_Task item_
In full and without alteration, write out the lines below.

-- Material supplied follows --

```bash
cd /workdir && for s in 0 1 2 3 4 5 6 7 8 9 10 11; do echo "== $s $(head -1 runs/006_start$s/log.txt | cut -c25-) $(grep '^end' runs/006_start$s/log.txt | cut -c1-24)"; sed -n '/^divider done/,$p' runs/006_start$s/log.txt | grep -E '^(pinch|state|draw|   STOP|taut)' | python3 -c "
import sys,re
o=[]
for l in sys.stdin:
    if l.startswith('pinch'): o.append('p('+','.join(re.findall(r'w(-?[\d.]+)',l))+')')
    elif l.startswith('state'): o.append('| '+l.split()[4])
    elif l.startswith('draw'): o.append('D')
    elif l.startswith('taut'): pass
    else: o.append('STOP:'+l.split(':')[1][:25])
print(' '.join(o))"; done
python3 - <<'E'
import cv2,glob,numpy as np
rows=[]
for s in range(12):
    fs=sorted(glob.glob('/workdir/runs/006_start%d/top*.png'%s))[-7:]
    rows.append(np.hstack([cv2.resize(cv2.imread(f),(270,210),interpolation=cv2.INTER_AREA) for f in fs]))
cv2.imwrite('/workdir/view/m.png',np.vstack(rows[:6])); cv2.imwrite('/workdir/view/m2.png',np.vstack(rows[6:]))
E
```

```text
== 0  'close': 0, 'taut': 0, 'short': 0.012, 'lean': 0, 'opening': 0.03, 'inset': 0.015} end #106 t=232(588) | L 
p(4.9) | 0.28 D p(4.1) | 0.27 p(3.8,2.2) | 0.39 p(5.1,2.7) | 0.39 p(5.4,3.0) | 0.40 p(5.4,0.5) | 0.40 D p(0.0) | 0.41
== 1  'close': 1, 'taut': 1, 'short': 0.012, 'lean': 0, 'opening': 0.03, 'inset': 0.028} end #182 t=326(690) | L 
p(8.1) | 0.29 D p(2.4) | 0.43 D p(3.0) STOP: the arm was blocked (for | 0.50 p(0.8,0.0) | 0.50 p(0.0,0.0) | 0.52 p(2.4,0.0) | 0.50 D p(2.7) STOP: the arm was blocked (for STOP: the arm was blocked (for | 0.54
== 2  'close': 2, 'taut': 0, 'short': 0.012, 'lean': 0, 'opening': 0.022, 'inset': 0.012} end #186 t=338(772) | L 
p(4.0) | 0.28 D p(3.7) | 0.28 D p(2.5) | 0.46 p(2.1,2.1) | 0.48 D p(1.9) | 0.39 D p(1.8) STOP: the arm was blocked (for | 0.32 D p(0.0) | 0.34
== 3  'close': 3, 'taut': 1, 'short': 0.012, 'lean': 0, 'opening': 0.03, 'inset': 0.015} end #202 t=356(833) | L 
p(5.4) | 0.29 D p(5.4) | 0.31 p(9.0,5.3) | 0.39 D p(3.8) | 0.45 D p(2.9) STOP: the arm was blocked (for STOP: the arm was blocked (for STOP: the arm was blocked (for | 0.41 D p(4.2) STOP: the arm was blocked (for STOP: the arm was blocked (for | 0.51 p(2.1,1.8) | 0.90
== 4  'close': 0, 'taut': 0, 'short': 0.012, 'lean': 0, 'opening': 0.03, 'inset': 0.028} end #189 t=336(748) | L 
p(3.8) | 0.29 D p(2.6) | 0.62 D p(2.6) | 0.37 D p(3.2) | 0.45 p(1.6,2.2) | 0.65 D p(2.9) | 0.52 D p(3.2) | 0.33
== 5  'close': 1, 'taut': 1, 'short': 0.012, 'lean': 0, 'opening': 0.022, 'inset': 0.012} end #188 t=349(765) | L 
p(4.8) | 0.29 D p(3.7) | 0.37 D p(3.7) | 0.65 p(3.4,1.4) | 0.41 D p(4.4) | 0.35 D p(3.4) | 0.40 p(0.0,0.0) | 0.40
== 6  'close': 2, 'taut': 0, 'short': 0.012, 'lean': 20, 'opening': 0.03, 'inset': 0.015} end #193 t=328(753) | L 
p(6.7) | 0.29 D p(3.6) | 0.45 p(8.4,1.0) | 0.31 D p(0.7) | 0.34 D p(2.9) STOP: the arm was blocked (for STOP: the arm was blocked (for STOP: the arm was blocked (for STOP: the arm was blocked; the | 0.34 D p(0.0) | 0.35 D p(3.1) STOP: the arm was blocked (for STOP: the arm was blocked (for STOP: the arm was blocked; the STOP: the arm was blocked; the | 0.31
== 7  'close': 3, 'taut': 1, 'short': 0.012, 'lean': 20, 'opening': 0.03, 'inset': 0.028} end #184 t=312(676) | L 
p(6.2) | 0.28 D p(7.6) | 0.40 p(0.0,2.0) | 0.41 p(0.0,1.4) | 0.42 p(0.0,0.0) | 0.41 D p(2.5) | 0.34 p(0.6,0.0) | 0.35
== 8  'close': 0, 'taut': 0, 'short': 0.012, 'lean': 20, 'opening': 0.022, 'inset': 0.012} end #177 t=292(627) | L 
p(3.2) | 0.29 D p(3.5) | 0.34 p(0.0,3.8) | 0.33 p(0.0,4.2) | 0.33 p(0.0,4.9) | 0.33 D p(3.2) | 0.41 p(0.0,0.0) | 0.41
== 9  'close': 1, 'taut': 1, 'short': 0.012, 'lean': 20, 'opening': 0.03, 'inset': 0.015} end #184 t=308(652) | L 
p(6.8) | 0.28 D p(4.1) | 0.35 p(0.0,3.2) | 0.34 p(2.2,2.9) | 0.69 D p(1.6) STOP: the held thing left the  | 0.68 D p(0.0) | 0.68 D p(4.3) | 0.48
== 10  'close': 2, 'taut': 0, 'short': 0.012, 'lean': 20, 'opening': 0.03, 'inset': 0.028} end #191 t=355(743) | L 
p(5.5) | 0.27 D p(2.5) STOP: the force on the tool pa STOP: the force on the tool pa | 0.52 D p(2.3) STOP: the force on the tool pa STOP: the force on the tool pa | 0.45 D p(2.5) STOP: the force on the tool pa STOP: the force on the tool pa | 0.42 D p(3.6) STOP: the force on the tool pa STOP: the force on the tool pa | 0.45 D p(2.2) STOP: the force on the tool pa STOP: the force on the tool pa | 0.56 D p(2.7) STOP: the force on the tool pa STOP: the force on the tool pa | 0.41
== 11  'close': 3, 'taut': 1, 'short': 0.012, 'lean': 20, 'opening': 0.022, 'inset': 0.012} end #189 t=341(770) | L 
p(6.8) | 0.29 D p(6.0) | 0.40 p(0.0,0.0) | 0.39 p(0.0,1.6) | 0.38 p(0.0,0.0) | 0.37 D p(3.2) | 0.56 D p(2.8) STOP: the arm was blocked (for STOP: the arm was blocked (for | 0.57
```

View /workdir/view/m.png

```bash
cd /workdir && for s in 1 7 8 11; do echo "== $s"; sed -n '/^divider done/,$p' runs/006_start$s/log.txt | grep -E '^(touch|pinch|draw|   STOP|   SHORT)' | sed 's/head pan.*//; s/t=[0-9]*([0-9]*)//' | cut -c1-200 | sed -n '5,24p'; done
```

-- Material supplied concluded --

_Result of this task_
```bash
cd /workdir && for s in 0 1 2 3 4 5 6 7 8 9 10 11; do echo "== $s $(head -1 runs/006_start$s/log.txt | cut -c25-) $(grep '^end' runs/006_start$s/log.txt | cut -c1-24)"; sed -n '/^divider done/,$p' runs/006_start$s/log.txt | grep -E '^(pinch|state|draw|   STOP|taut)' | python3 -c "
import sys,re
o=[]
for l in sys.stdin:
    if l.startswith('pinch'): o.append('p('+','.join(re.findall(r'w(-?[\d.]+)',l))+')')
    elif l.startswith('state'): o.append('| '+l.split()[4])
    elif l.startswith('draw'): o.append('D')
    elif l.startswith('taut'): pass
    else: o.append('STOP:'+l.split(':')[1][:25])
print(' '.join(o))"; done
python3 - <<'E'
import cv2,glob,numpy as np
rows=[]
for s in range(12):
    fs=sorted(glob.glob('/workdir/runs/006_start%d/top*.png'%s))[-7:]
    rows.append(np.hstack([cv2.resize(cv2.imread(f),(270,210),interpolation=cv2.INTER_AREA) for f in fs]))
cv2.imwrite('/workdir/view/m.png',np.vstack(rows[:6])); cv2.imwrite('/workdir/view/m2.png',np.vstack(rows[6:]))
E
```

```text
== 0  'close': 0, 'taut': 0, 'short': 0.012, 'lean': 0, 'opening': 0.03, 'inset': 0.015} end #106 t=232(588) | L 
p(4.9) | 0.28 D p(4.1) | 0.27 p(3.8,2.2) | 0.39 p(5.1,2.7) | 0.39 p(5.4,3.0) | 0.40 p(5.4,0.5) | 0.40 D p(0.0) | 0.41
== 1  'close': 1, 'taut': 1, 'short': 0.012, 'lean': 0, 'opening': 0.03, 'inset': 0.028} end #182 t=326(690) | L 
p(8.1) | 0.29 D p(2.4) | 0.43 D p(3.0) STOP: the arm was blocked (for | 0.50 p(0.8,0.0) | 0.50 p(0.0,0.0) | 0.52 p(2.4,0.0) | 0.50 D p(2.7) STOP: the arm was blocked (for STOP: the arm was blocked (for | 0.54
== 2  'close': 2, 'taut': 0, 'short': 0.012, 'lean': 0, 'opening': 0.022, 'inset': 0.012} end #186 t=338(772) | L 
p(4.0) | 0.28 D p(3.7) | 0.28 D p(2.5) | 0.46 p(2.1,2.1) | 0.48 D p(1.9) | 0.39 D p(1.8) STOP: the arm was blocked (for | 0.32 D p(0.0) | 0.34
== 3  'close': 3, 'taut': 1, 'short': 0.012, 'lean': 0, 'opening': 0.03, 'inset': 0.015} end #202 t=356(833) | L 
p(5.4) | 0.29 D p(5.4) | 0.31 p(9.0,5.3) | 0.39 D p(3.8) | 0.45 D p(2.9) STOP: the arm was blocked (for STOP: the arm was blocked (for STOP: the arm was blocked (for | 0.41 D p(4.2) STOP: the arm was blocked (for STOP: the arm was blocked (for | 0.51 p(2.1,1.8) | 0.90
== 4  'close': 0, 'taut': 0, 'short': 0.012, 'lean': 0, 'opening': 0.03, 'inset': 0.028} end #189 t=336(748) | L 
p(3.8) | 0.29 D p(2.6) | 0.62 D p(2.6) | 0.37 D p(3.2) | 0.45 p(1.6,2.2) | 0.65 D p(2.9) | 0.52 D p(3.2) | 0.33
== 5  'close': 1, 'taut': 1, 'short': 0.012, 'lean': 0, 'opening': 0.022, 'inset': 0.012} end #188 t=349(765) | L 
p(4.8) | 0.29 D p(3.7) | 0.37 D p(3.7) | 0.65 p(3.4,1.4) | 0.41 D p(4.4) | 0.35 D p(3.4) | 0.40 p(0.0,0.0) | 0.40
== 6  'close': 2, 'taut': 0, 'short': 0.012, 'lean': 20, 'opening': 0.03, 'inset': 0.015} end #193 t=328(753) | L 
p(6.7) | 0.29 D p(3.6) | 0.45 p(8.4,1.0) | 0.31 D p(0.7) | 0.34 D p(2.9) STOP: the arm was blocked (for STOP: the arm was blocked (for STOP: the arm was blocked (for STOP: the arm was blocked; the | 0.34 D p(0.0) | 0.35 D p(3.1) STOP: the arm was blocked (for STOP: the arm was blocked (for STOP: the arm was blocked; the STOP: the arm was blocked; the | 0.31
== 7  'close': 3, 'taut': 1, 'short': 0.012, 'lean': 20, 'opening': 0.03, 'inset': 0.028} end #184 t=312(676) | L 
p(6.2) | 0.28 D p(7.6) | 0.40 p(0.0,2.0) | 0.41 p(0.0,1.4) | 0.42 p(0.0,0.0) | 0.41 D p(2.5) | 0.34 p(0.6,0.0) | 0.35
== 8  'close': 0, 'taut': 0, 'short': 0.012, 'lean': 20, 'opening': 0.022, 'inset': 0.012} end #177 t=292(627) | L 
p(3.2) | 0.29 D p(3.5) | 0.34 p(0.0,3.8) | 0.33 p(0.0,4.2) | 0.33 p(0.0,4.9) | 0.33 D p(3.2) | 0.41 p(0.0,0.0) | 0.41
== 9  'close': 1, 'taut': 1, 'short': 0.012, 'lean': 20, 'opening': 0.03, 'inset': 0.015} end #184 t=308(652) | L 
p(6.8) | 0.28 D p(4.1) | 0.35 p(0.0,3.2) | 0.34 p(2.2,2.9) | 0.69 D p(1.6) STOP: the held thing left the  | 0.68 D p(0.0) | 0.68 D p(4.3) | 0.48
== 10  'close': 2, 'taut': 0, 'short': 0.012, 'lean': 20, 'opening': 0.03, 'inset': 0.028} end #191 t=355(743) | L 
p(5.5) | 0.27 D p(2.5) STOP: the force on the tool pa STOP: the force on the tool pa | 0.52 D p(2.3) STOP: the force on the tool pa STOP: the force on the tool pa | 0.45 D p(2.5) STOP: the force on the tool pa STOP: the force on the tool pa | 0.42 D p(3.6) STOP: the force on the tool pa STOP: the force on the tool pa | 0.45 D p(2.2) STOP: the force on the tool pa STOP: the force on the tool pa | 0.56 D p(2.7) STOP: the force on the tool pa STOP: the force on the tool pa | 0.41
== 11  'close': 3, 'taut': 1, 'short': 0.012, 'lean': 20, 'opening': 0.022, 'inset': 0.012} end #189 t=341(770) | L 
p(6.8) | 0.29 D p(6.0) | 0.40 p(0.0,0.0) | 0.39 p(0.0,1.6) | 0.38 p(0.0,0.0) | 0.37 D p(3.2) | 0.56 D p(2.8) STOP: the arm was blocked (for STOP: the arm was blocked (for | 0.57
```

View /workdir/view/m.png

```bash
cd /workdir && for s in 1 7 8 11; do echo "== $s"; sed -n '/^divider done/,$p' runs/006_start$s/log.txt | grep -E '^(touch|pinch|draw|   STOP|   SHORT)' | sed 's/head pan.*//; s/t=[0-9]*([0-9]*)//' | cut -c1-200 | sed -n '5,24p'; done
```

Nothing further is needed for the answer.